Jin shot Jungkook a dark look. "Do you want to wake up with crucifixes around your bed tonight?" he hissed at the golden-haired maknae.

"Whatever, just don't break anything," Jimin snorted a little brushing past the three.

"You're not going to stop us?" Taehyung blinked in surprise.

A cackle escaped Jimin as he paused in the stairwell and shot his companions a dry look. "Are you kidding? The best you could do is summon a toilet with those peanut-sized brains of yours."

"Hey, maybe my brain is peanut-sized," Jungkook burst out in indignantly, "but at least it's not my d—"

"Ahem," Jin cleared his throat loudly. "Besides, summoning a toilet wouldn't be the worst since ours is still broken."

"Rest in hell, Mickey," Taehyung bowed his head slightly.

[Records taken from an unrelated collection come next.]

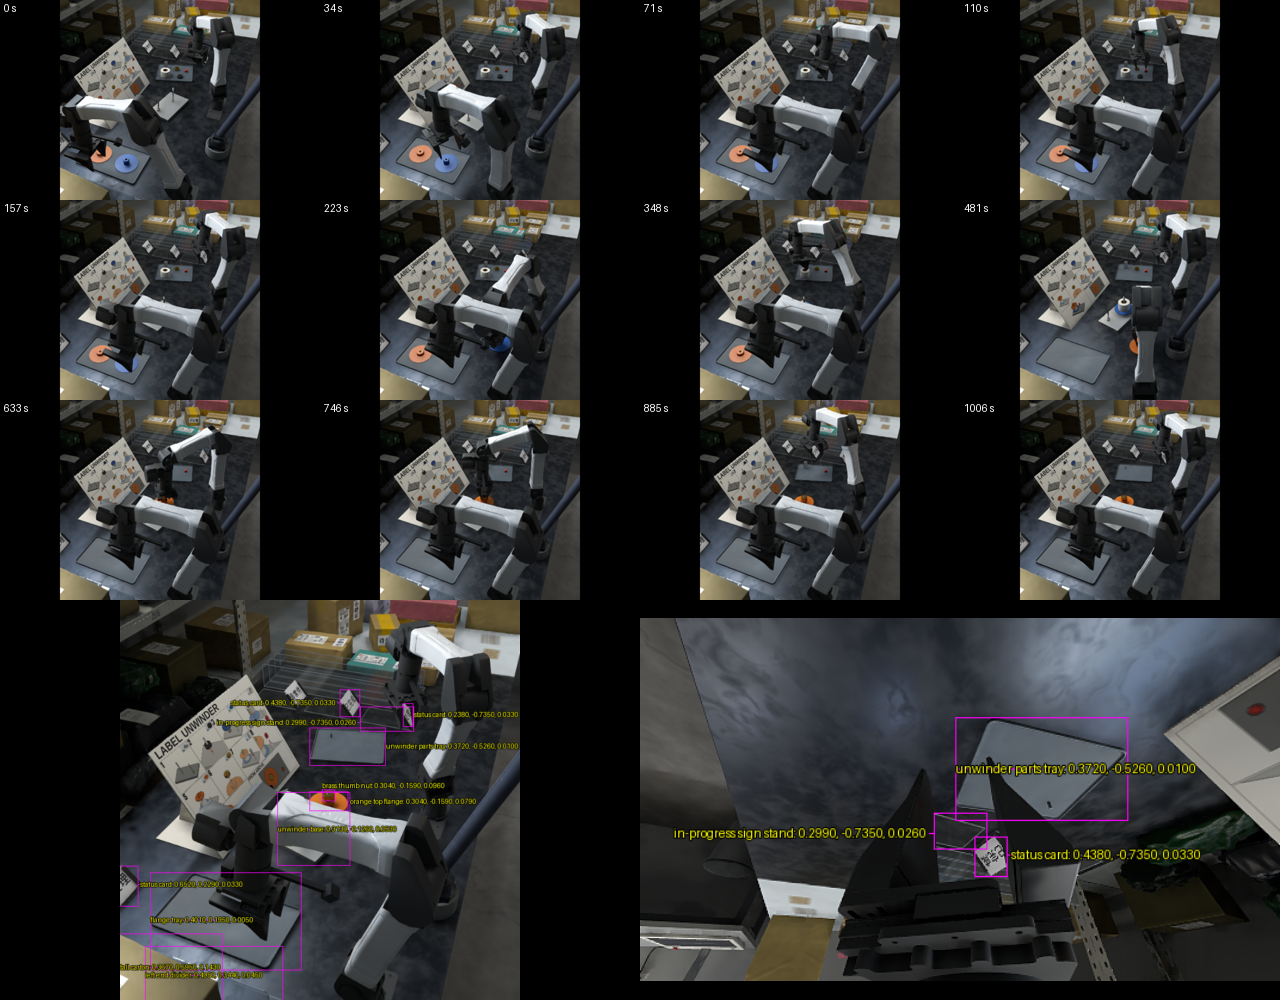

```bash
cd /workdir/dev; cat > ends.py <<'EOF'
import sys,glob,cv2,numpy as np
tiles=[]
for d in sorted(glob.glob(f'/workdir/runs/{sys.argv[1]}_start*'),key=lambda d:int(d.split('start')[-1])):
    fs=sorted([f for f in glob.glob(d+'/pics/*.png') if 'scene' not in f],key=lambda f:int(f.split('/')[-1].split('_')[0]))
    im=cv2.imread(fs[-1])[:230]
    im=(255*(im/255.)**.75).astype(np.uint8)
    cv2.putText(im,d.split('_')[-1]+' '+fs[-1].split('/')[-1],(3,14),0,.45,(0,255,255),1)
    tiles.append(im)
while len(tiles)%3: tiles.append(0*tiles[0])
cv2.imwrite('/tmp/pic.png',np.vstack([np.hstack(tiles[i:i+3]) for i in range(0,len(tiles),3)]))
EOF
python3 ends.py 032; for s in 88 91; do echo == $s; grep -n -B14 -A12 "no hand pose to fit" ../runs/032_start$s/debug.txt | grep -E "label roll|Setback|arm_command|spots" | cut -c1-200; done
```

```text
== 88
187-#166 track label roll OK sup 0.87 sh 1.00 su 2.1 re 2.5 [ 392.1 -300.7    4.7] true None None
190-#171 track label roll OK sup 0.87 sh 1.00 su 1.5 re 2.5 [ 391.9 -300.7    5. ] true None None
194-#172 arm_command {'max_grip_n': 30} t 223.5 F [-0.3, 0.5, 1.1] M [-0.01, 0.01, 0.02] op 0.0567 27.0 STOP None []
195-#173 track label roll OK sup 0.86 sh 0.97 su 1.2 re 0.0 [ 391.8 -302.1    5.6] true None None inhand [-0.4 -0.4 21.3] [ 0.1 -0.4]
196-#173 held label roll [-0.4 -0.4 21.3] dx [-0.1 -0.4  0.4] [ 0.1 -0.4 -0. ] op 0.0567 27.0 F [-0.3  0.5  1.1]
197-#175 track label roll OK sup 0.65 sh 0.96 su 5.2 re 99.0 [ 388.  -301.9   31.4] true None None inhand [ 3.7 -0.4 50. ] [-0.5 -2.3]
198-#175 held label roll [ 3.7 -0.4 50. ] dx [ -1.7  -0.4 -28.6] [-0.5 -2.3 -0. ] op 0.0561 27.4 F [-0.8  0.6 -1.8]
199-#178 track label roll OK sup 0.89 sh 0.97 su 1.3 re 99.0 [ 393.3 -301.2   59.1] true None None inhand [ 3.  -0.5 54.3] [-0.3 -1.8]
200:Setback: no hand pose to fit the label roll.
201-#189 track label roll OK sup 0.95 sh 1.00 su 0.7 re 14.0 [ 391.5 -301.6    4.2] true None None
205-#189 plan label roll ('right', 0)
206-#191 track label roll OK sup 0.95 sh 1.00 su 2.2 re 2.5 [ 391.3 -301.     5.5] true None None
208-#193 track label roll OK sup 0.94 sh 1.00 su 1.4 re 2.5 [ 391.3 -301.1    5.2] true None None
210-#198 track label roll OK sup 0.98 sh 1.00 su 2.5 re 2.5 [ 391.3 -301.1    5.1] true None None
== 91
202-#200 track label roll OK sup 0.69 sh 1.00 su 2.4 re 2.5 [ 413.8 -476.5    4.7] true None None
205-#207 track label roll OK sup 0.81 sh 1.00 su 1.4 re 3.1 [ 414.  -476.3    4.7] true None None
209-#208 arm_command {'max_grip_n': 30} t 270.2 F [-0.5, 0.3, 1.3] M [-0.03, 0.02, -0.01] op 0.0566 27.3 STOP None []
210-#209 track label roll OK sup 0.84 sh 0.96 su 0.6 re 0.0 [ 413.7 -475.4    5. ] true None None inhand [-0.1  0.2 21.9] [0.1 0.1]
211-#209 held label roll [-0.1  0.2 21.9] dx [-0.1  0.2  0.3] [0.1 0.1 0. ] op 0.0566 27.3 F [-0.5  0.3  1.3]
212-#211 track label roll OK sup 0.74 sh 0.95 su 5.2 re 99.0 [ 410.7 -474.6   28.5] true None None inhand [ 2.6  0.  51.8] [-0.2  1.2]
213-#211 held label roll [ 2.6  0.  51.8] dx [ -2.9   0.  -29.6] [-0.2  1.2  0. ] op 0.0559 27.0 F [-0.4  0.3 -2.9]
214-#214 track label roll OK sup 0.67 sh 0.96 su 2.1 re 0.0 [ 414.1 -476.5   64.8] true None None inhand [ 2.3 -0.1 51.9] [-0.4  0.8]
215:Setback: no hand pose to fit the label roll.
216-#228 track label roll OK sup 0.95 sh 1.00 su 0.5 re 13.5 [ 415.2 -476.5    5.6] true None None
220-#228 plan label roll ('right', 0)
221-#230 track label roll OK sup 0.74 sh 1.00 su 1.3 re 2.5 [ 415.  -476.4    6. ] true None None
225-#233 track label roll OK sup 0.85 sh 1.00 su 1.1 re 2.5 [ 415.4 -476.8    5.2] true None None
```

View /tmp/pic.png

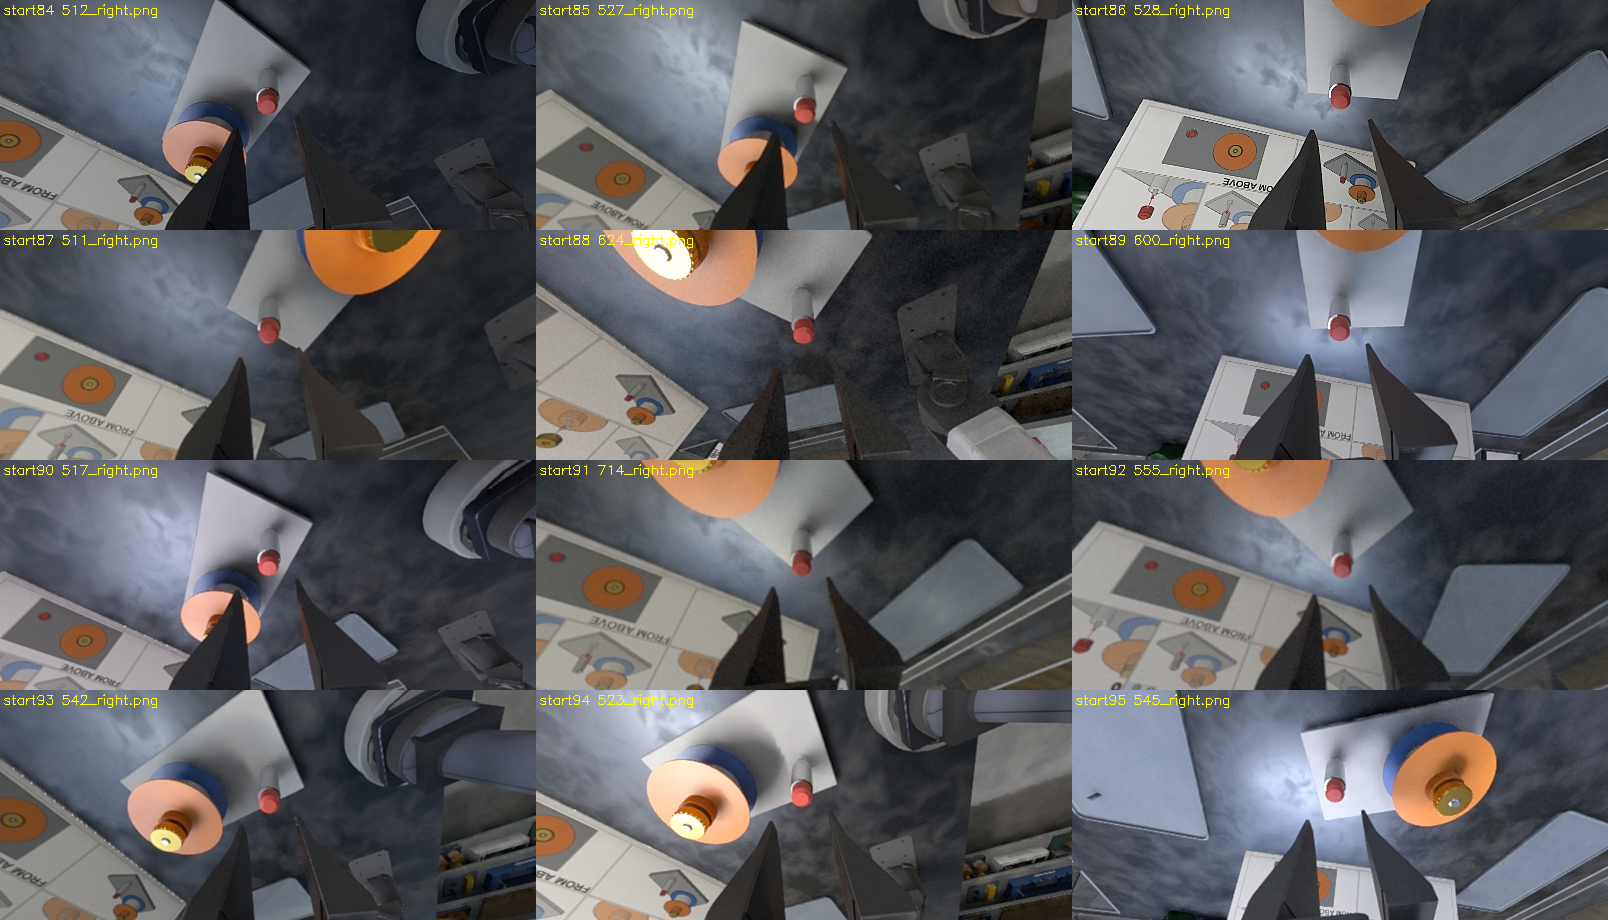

"Hey no praying!" Jungkook shoved Taehyung's shoulder. "Bad things happen you know this!"

"What?" the green-haired demon yelped slightly. "I wasn't praying at all!"

Jimin just rolled his eyes and resumed trekking upstairs. Hoseok and Yoongi weren't in the house which meant Jimin might finally get a few quiet hours of sleep in his own bedroom next door to Sope's.

"Alright, let's go," Jin and Taehyung rushed eagerly into the downstairs parlor. "Come on Jungkook."

"I just have a bad gut feeling," the maknae hummed, his gut bubbling in his stomach like a nervous cauldron.

"That was probably because you tried to eat that tide pod," Jin scoffed mercilessly swinging the door to the parlor shut after Jungkook entered.

"You what?" Taehyung furrowed his brows at his golden-haired friend.

"Hey, we were studying about humans the other week and it was listed as the top 10 dumbest things the human race has done," Jungkook quickly defended himself.

"If it was listed as the top 10 dumbest things then why the heavens did you do it?" Jin wrinkled his nose as he began setting up the Ouija board.

"Do humans even really exist?" Taehyung tilted his head.

Jungkook lifted a shoulder. "Who knows? Yoongi claims he goes to Earth and sees humans a lot."

"What other things were listed on it?" Taehyung leaned forward eagerly.

"Well let's see," Jungkook wracked his brain. "Pushing each other in shopping carts in parking garages, dabbing, the condom challenge—"

"What's a condom?" Taehyung scratched the back of his head.